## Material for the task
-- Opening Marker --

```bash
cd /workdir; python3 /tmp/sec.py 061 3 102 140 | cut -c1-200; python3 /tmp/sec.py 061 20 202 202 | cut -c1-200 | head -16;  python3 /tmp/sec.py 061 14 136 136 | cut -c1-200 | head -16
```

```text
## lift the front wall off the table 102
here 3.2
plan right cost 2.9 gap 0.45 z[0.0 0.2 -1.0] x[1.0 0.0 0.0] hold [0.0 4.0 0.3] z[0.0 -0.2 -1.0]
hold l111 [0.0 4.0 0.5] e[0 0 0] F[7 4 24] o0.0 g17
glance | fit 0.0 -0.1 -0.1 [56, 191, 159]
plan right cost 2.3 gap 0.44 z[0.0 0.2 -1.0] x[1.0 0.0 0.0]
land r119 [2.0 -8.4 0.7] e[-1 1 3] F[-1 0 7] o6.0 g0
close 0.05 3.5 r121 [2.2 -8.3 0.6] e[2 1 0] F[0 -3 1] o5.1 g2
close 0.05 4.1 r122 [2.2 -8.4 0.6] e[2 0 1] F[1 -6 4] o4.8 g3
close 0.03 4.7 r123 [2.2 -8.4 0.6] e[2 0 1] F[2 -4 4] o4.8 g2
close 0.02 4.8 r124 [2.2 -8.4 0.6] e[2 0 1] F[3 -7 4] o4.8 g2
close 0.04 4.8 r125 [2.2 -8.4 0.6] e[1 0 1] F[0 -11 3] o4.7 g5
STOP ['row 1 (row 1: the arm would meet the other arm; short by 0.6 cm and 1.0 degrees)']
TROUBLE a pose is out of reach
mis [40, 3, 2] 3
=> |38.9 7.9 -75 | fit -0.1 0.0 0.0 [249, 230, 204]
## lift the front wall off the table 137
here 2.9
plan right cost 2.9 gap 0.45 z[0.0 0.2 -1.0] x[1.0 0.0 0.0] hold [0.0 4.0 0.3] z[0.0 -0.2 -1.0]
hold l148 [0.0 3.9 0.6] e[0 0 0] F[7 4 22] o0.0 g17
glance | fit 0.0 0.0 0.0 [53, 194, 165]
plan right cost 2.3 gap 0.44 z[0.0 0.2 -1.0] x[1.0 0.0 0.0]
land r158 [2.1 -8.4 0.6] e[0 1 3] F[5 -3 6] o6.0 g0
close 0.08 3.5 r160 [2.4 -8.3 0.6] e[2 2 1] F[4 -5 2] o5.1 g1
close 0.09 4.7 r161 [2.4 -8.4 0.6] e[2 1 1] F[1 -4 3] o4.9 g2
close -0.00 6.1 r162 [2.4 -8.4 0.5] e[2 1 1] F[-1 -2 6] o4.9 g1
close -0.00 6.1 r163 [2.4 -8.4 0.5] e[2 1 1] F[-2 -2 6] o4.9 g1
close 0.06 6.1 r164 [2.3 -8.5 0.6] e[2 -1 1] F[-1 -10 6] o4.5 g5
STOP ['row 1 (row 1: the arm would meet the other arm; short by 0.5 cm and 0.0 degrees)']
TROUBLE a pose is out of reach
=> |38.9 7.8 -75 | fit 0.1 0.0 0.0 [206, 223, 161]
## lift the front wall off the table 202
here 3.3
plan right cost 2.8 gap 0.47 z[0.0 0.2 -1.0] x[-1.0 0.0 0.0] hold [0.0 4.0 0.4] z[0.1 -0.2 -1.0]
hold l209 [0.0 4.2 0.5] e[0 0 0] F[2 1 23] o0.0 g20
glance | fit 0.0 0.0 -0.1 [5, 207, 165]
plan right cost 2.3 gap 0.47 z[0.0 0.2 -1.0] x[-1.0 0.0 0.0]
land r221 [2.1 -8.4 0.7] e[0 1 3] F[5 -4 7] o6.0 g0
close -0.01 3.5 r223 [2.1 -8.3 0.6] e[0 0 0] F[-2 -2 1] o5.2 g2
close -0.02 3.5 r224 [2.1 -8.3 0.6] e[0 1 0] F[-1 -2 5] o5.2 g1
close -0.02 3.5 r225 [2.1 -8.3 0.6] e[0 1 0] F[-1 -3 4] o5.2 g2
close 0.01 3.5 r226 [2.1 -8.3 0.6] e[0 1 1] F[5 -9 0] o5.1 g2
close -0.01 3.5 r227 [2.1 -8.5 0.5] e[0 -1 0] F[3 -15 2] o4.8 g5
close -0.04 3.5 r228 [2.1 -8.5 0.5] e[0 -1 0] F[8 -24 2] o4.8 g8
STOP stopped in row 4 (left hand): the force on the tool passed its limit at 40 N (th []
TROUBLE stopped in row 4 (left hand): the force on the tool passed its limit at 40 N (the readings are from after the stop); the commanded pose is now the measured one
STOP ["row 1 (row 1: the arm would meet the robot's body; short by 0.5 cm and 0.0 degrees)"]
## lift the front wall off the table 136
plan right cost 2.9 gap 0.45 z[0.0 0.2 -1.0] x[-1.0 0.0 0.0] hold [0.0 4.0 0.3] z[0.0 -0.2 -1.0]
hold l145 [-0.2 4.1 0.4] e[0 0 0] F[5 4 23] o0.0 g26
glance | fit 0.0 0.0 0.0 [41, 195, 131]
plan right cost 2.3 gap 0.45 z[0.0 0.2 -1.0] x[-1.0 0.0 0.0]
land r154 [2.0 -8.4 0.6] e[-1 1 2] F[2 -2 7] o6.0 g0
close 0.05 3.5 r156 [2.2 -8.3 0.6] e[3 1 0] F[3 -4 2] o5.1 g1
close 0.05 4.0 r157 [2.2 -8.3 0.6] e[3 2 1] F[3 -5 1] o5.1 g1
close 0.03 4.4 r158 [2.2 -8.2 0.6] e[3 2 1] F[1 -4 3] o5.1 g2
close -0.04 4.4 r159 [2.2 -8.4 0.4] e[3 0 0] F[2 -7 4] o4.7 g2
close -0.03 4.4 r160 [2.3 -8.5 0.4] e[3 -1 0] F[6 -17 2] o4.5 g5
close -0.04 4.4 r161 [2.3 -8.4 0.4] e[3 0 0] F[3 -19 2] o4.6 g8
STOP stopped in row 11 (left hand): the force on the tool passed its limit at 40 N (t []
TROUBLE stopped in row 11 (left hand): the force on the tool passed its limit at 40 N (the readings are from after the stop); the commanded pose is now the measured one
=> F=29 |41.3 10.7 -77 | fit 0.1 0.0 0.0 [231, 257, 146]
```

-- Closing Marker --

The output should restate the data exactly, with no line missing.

```bash
cd /workdir; python3 /tmp/sec.py 061 3 102 140 | cut -c1-200; python3 /tmp/sec.py 061 20 202 202 | cut -c1-200 | head -16;  python3 /tmp/sec.py 061 14 136 136 | cut -c1-200 | head -16
```

```text
## lift the front wall off the table 102
here 3.2
plan right cost 2.9 gap 0.45 z[0.0 0.2 -1.0] x[1.0 0.0 0.0] hold [0.0 4.0 0.3] z[0.0 -0.2 -1.0]
hold l111 [0.0 4.0 0.5] e[0 0 0] F[7 4 24] o0.0 g17
glance | fit 0.0 -0.1 -0.1 [56, 191, 159]
plan right cost 2.3 gap 0.44 z[0.0 0.2 -1.0] x[1.0 0.0 0.0]
land r119 [2.0 -8.4 0.7] e[-1 1 3] F[-1 0 7] o6.0 g0
close 0.05 3.5 r121 [2.2 -8.3 0.6] e[2 1 0] F[0 -3 1] o5.1 g2
close 0.05 4.1 r122 [2.2 -8.4 0.6] e[2 0 1] F[1 -6 4] o4.8 g3
close 0.03 4.7 r123 [2.2 -8.4 0.6] e[2 0 1] F[2 -4 4] o4.8 g2
close 0.02 4.8 r124 [2.2 -8.4 0.6] e[2 0 1] F[3 -7 4] o4.8 g2
close 0.04 4.8 r125 [2.2 -8.4 0.6] e[1 0 1] F[0 -11 3] o4.7 g5
STOP ['row 1 (row 1: the arm would meet the other arm; short by 0.6 cm and 1.0 degrees)']
TROUBLE a pose is out of reach
mis [40, 3, 2] 3
=> |38.9 7.9 -75 | fit -0.1 0.0 0.0 [249, 230, 204]
## lift the front wall off the table 137
here 2.9
plan right cost 2.9 gap 0.45 z[0.0 0.2 -1.0] x[1.0 0.0 0.0] hold [0.0 4.0 0.3] z[0.0 -0.2 -1.0]
hold l148 [0.0 3.9 0.6] e[0 0 0] F[7 4 22] o0.0 g17
glance | fit 0.0 0.0 0.0 [53, 194, 165]
plan right cost 2.3 gap 0.44 z[0.0 0.2 -1.0] x[1.0 0.0 0.0]
land r158 [2.1 -8.4 0.6] e[0 1 3] F[5 -3 6] o6.0 g0
close 0.08 3.5 r160 [2.4 -8.3 0.6] e[2 2 1] F[4 -5 2] o5.1 g1
close 0.09 4.7 r161 [2.4 -8.4 0.6] e[2 1 1] F[1 -4 3] o4.9 g2
close -0.00 6.1 r162 [2.4 -8.4 0.5] e[2 1 1] F[-1 -2 6] o4.9 g1
close -0.00 6.1 r163 [2.4 -8.4 0.5] e[2 1 1] F[-2 -2 6] o4.9 g1
close 0.06 6.1 r164 [2.3 -8.5 0.6] e[2 -1 1] F[-1 -10 6] o4.5 g5
STOP ['row 1 (row 1: the arm would meet the other arm; short by 0.5 cm and 0.0 degrees)']
TROUBLE a pose is out of reach
=> |38.9 7.8 -75 | fit 0.1 0.0 0.0 [206, 223, 161]
## lift the front wall off the table 202
here 3.3
plan right cost 2.8 gap 0.47 z[0.0 0.2 -1.0] x[-1.0 0.0 0.0] hold [0.0 4.0 0.4] z[0.1 -0.2 -1.0]
hold l209 [0.0 4.2 0.5] e[0 0 0] F[2 1 23] o0.0 g20
glance | fit 0.0 0.0 -0.1 [5, 207, 165]
plan right cost 2.3 gap 0.47 z[0.0 0.2 -1.0] x[-1.0 0.0 0.0]
land r221 [2.1 -8.4 0.7] e[0 1 3] F[5 -4 7] o6.0 g0
close -0.01 3.5 r223 [2.1 -8.3 0.6] e[0 0 0] F[-2 -2 1] o5.2 g2
close -0.02 3.5 r224 [2.1 -8.3 0.6] e[0 1 0] F[-1 -2 5] o5.2 g1
close -0.02 3.5 r225 [2.1 -8.3 0.6] e[0 1 0] F[-1 -3 4] o5.2 g2
close 0.01 3.5 r226 [2.1 -8.3 0.6] e[0 1 1] F[5 -9 0] o5.1 g2
close -0.01 3.5 r227 [2.1 -8.5 0.5] e[0 -1 0] F[3 -15 2] o4.8 g5
close -0.04 3.5 r228 [2.1 -8.5 0.5] e[0 -1 0] F[8 -24 2] o4.8 g8
STOP stopped in row 4 (left hand): the force on the tool passed its limit at 40 N (th []
TROUBLE stopped in row 4 (left hand): the force on the tool passed its limit at 40 N (the readings are from after the stop); the commanded pose is now the measured one
STOP ["row 1 (row 1: the arm would meet the robot's body; short by 0.5 cm and 0.0 degrees)"]
## lift the front wall off the table 136
plan right cost 2.9 gap 0.45 z[0.0 0.2 -1.0] x[-1.0 0.0 0.0] hold [0.0 4.0 0.3] z[0.0 -0.2 -1.0]
hold l145 [-0.2 4.1 0.4] e[0 0 0] F[5 4 23] o0.0 g26
glance | fit 0.0 0.0 0.0 [41, 195, 131]
plan right cost 2.3 gap 0.45 z[0.0 0.2 -1.0] x[-1.0 0.0 0.0]
land r154 [2.0 -8.4 0.6] e[-1 1 2] F[2 -2 7] o6.0 g0
close 0.05 3.5 r156 [2.2 -8.3 0.6] e[3 1 0] F[3 -4 2] o5.1 g1
close 0.05 4.0 r157 [2.2 -8.3 0.6] e[3 2 1] F[3 -5 1] o5.1 g1
close 0.03 4.4 r158 [2.2 -8.2 0.6] e[3 2 1] F[1 -4 3] o5.1 g2
close -0.04 4.4 r159 [2.2 -8.4 0.4] e[3 0 0] F[2 -7 4] o4.7 g2
close -0.03 4.4 r160 [2.3 -8.5 0.4] e[3 -1 0] F[6 -17 2] o4.5 g5
close -0.04 4.4 r161 [2.3 -8.4 0.4] e[3 0 0] F[3 -19 2] o4.6 g8
STOP stopped in row 11 (left hand): the force on the tool passed its limit at 40 N (t []
TROUBLE stopped in row 11 (left hand): the force on the tool passed its limit at 40 N (the readings are from after the stop); the commanded pose is now the measured one
=> F=29 |41.3 10.7 -77 | fit 0.1 0.0 0.0 [231, 257, 146]
```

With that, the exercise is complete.